Soeurs siamoises séparées : dans l'attente de la prochaine étape
Séparées le 13 novembre, les deux fillettes Camerounaises poursuivent leur convalescence. Si Eyenga se porte très bien et n'a plus besoin d'être hospitalisée, la situation de Bissie reste plus délicate, indiquent les soignants de l'hôpital Femme Mère Enfant. Des examens complémentaires vont être réalisés pour évaluer la possibilité d'opérer la cardiopathie décelée à son arrivée à Lyon. Retour sur cette histoire hors du commun.
Au lendemain de leur séparation chirurgicale, Bissie et Eyenga Merveille se sont naturellement recollées l’une à l’autre… Depuis, elles apprennent peu à peu à vivre séparées. Désormais, les infirmières peuvent les prendre dans les bras sans que les jumelles ne pleurent. Aux côtés du personnel soignant, Hugues Desombre, pédopsychiatre, accompagne également les deux petites sœurs camerounaises et leur maman pour que chacune trouve ses marques dans cette nouvelle vie. "L'évolution est très positive. ça se passe pour le mieux mais nous sommes encore très vigilants.
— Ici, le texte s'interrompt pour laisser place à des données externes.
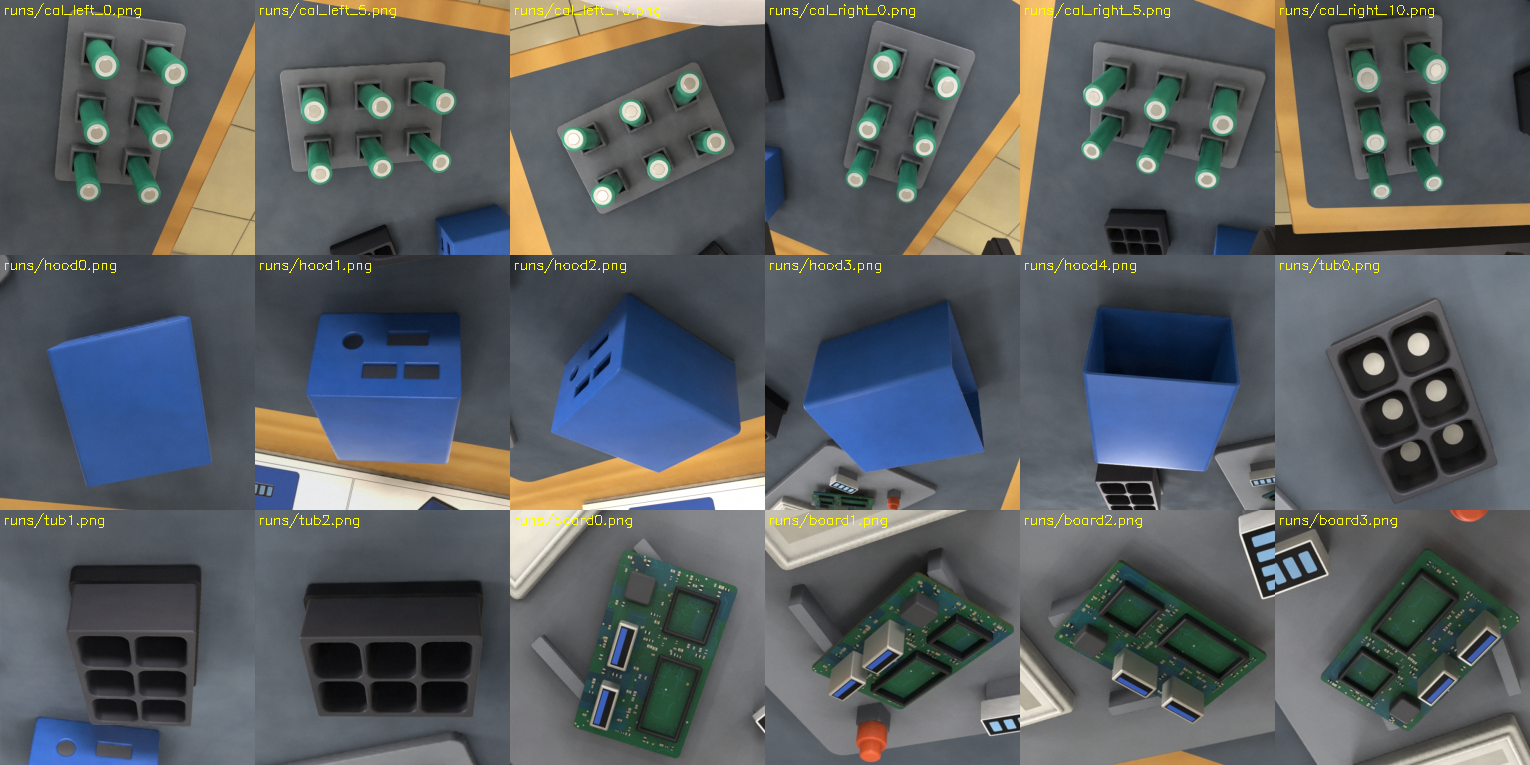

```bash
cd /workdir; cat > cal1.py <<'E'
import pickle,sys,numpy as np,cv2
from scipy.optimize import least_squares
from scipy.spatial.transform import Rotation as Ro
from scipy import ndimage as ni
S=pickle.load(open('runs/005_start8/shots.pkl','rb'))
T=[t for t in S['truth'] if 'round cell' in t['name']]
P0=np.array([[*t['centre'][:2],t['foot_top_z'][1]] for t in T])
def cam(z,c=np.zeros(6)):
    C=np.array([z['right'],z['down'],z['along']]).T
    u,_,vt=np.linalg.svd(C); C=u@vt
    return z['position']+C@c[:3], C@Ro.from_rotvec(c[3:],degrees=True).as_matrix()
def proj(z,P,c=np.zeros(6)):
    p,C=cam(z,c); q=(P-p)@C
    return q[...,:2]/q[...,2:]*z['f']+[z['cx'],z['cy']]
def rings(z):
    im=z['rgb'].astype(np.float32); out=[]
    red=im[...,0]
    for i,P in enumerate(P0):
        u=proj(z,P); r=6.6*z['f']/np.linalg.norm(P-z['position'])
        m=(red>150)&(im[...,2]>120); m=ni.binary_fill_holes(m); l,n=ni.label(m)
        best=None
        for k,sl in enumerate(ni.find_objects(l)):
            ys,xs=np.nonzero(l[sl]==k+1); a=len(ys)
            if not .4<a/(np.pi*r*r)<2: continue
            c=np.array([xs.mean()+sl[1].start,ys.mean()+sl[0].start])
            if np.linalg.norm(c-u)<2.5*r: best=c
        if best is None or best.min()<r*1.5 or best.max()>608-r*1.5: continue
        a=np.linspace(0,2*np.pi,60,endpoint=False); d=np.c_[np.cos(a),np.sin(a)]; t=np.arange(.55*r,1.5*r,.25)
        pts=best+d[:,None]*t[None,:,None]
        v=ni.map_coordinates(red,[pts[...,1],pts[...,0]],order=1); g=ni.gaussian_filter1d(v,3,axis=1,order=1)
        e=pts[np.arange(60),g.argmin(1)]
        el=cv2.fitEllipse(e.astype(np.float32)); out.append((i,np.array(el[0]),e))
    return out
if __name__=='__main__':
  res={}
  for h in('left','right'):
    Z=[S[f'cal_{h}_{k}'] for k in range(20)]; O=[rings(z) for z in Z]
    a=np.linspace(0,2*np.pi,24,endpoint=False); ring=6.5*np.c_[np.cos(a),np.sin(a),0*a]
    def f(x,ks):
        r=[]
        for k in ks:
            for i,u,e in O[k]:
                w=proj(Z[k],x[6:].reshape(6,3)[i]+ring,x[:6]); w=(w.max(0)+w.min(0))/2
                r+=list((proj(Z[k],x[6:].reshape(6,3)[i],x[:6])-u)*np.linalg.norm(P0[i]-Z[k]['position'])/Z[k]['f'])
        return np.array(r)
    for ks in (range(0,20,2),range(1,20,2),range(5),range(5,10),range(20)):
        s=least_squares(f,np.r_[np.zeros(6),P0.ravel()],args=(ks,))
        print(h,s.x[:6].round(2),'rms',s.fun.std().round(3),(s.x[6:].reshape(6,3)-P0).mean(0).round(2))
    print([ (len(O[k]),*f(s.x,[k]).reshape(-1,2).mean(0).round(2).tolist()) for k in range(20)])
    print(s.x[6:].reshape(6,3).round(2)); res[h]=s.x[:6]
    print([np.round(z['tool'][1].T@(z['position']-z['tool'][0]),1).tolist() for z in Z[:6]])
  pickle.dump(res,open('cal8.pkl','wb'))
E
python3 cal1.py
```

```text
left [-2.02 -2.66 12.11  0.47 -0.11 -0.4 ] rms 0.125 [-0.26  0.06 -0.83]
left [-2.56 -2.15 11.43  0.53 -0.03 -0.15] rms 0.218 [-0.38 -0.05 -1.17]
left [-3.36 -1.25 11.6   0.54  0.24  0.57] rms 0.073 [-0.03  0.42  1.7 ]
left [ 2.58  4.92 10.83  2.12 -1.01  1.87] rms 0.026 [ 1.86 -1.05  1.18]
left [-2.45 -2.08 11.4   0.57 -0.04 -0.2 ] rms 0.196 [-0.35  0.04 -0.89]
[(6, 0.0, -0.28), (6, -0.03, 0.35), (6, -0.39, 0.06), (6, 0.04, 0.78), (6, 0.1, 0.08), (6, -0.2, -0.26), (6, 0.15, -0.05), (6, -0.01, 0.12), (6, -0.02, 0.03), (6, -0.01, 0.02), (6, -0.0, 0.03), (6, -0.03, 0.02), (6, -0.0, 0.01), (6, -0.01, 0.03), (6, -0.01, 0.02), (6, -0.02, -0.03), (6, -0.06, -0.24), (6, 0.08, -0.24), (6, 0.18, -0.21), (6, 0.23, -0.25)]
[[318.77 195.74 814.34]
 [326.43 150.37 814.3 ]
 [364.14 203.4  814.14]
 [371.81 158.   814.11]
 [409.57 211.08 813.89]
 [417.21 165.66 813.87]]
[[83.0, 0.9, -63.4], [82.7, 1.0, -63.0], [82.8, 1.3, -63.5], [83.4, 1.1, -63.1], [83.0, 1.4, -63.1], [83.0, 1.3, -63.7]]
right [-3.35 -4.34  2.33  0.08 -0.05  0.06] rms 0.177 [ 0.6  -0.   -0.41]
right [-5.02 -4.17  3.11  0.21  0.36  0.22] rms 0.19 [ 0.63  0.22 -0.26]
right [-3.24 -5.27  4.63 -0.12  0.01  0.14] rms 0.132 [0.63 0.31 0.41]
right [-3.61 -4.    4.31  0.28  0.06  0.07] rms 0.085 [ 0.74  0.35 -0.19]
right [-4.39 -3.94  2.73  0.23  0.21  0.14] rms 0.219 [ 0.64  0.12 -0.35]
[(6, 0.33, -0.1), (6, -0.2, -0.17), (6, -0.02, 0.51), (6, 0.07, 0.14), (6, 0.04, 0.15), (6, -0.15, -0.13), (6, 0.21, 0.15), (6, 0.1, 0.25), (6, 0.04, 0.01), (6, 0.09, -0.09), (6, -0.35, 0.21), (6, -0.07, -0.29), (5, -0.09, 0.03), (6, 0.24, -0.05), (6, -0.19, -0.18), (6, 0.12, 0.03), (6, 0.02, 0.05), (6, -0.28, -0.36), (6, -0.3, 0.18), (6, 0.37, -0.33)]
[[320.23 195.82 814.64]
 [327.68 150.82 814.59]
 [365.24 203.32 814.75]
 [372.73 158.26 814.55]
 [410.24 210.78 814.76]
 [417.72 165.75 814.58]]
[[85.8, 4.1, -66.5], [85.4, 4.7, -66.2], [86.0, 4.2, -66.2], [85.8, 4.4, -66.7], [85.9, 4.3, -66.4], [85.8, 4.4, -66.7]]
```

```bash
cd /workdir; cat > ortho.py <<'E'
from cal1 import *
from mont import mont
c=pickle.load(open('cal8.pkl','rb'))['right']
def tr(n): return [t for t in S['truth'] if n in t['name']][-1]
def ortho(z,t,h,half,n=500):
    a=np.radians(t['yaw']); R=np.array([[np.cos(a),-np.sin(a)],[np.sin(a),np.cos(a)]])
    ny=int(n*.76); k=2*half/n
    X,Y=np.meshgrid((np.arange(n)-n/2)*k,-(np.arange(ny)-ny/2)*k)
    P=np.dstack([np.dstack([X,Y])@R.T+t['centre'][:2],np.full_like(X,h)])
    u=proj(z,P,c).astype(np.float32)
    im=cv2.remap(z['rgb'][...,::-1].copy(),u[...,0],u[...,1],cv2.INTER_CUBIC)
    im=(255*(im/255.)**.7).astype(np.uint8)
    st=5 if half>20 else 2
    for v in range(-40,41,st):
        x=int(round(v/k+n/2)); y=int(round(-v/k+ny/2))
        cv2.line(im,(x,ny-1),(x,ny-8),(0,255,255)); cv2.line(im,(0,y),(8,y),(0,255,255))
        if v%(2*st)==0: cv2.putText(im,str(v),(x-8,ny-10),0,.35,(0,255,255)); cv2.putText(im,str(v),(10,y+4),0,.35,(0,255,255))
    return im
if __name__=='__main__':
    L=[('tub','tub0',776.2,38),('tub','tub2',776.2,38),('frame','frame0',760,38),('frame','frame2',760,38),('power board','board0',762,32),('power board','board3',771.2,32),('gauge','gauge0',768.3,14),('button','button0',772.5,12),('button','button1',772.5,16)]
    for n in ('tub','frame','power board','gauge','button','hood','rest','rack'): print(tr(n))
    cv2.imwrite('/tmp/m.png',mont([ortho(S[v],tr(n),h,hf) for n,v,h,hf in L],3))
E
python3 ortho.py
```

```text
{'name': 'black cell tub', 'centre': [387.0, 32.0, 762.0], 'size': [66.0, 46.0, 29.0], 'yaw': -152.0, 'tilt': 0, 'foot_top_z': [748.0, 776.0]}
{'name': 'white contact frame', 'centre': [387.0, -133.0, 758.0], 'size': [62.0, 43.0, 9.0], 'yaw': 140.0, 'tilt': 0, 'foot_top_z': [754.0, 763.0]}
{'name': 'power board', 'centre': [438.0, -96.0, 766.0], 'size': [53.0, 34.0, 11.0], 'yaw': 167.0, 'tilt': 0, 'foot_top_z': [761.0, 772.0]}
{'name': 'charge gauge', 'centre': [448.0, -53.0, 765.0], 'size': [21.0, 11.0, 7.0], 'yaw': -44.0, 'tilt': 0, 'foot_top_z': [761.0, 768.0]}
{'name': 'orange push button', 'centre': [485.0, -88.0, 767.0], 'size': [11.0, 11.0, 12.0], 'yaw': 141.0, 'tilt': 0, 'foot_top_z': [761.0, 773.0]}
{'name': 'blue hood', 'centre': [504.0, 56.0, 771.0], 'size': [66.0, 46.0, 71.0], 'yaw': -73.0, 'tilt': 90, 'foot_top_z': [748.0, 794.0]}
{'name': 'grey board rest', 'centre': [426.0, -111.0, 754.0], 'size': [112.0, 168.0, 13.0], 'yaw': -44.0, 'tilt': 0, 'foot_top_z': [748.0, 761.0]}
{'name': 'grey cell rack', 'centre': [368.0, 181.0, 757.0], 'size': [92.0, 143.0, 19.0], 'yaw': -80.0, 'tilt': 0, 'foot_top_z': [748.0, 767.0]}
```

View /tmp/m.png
Elles ont un triple travail psychique à faire : se séparer physiquement, se séparer psychiquement et une autre dimension: comment gérer cette séparation avec leur mère", explique le pédopsychiatre.
Nées siamoises le 6 novembre 2018 à Ayos, petite ville du centre du Cameroun , Bissie et Eyenga Merveille sont arrivées à Lyon le 1er novembre pour être séparées. L’intervention chirurgicale devait initialement se dérouler le 7 novembre mais elle avait dû être reportée car les fillettes avaient contracté une bronchiolite. Elle s’est finalement déroulée le 13 novembre à l’hôpital Femme Mère Enfant (HFME) de Bron , associant une vingtaine de professionnels. « En fait, il faut tout doubler : les équipes, le matériel… », explique le Pr Pierre-Yves Mure, chef adjoint en chirurgie pédiatrique, qui a coordonné l’opération.
« Je savais que les enfants étaient opérables à 99 % »
Les séparations d’enfants siamois restent rares en France. Le centre d’expertise dans ce domaine, l’hôpital Necker à Paris, n’en a pratiqué que douze depuis 1975. Aux Hospices civils de Lyon, c’était une première. « Je n’ai jamais eu aucun doute. Je savais que les enfants étaient opérables à 99 % et que nous avions les compétences. Je connaissais mon équipe. J’avais toute confiance… On a pris notre temps, on a réfléchi. On ne peut jamais être sûr du résultat mais je savais que toutes les chances étaient du côté des enfants », a raconté au Progrès le Pr Mure qui a échangé avec quelques chirurgiens de Necker avant l’intervention.
Les fillettes étaient reliées entre elles à la base du thorax et par leurs foies mais chacune possédait son propre foie. L’imagerie avait également montré qu’il existait deux pancréas sans quoi la séparation n’aurait pas été possible. Au total, l’intervention a duré 6 heures dont 3 heures de chirurgie pure.
« Sérénité »
Une partie de l'équipe médicale est revenue vendredi en conférence de presse sur cette première. L'un des challenges était de travailler à deux équipes dans une salle prévue d'habitude pour une seule équipe. "Nous avons travaillé en toute sérénité ", souligne Philippe Serra, cadre de santé. "C'est tout un hôpital qui était derrière cette opération ", souligne le Pr Mure alors que le directeur Bertrand Cazelles rend hommage aux équipes médicales de l'HFME, "présentes pour des premières mais aussi au quotidien".
« Cela s’est passé dans la sérénité. Nous n’avions pas réalisé de répétition. On était tous concentrés sur notre objectif », poursuit Pierre-Yves Mure. Les médecins avaient prévu tous les cas de figure notamment des plaques s’ils ne parvenaient pas à refermer les abdomens mais « il n’y a pas eu de mauvaise surprise ». "Le mouvement de séparation des sœurs a été très fortement ressenti par l'ensemble de l'équipe. Au final, cela a été un expérience très intense, motivante, merveilleuse", raconte le Dr Sylvie Combet, anesthésiste.
Après quelques jours en réanimation, les fillettes ont rejoint le service d’hospitalisation de l’HFME. Eyenga a très vite récupéré. Aujourd'hui, elle rit et joue comme si de rien n'était et elle n'est plus hospitalisée. Mais elle reste présente dans la chambre de sa sœur, Bissie, dont la situation est plus compliquée. Les examens réalisés à l'arrivée à l'HFME des fillettes ont en effet permis de découvrir une cardiopathie qui n’avait pas pu être vue à Yaoundé.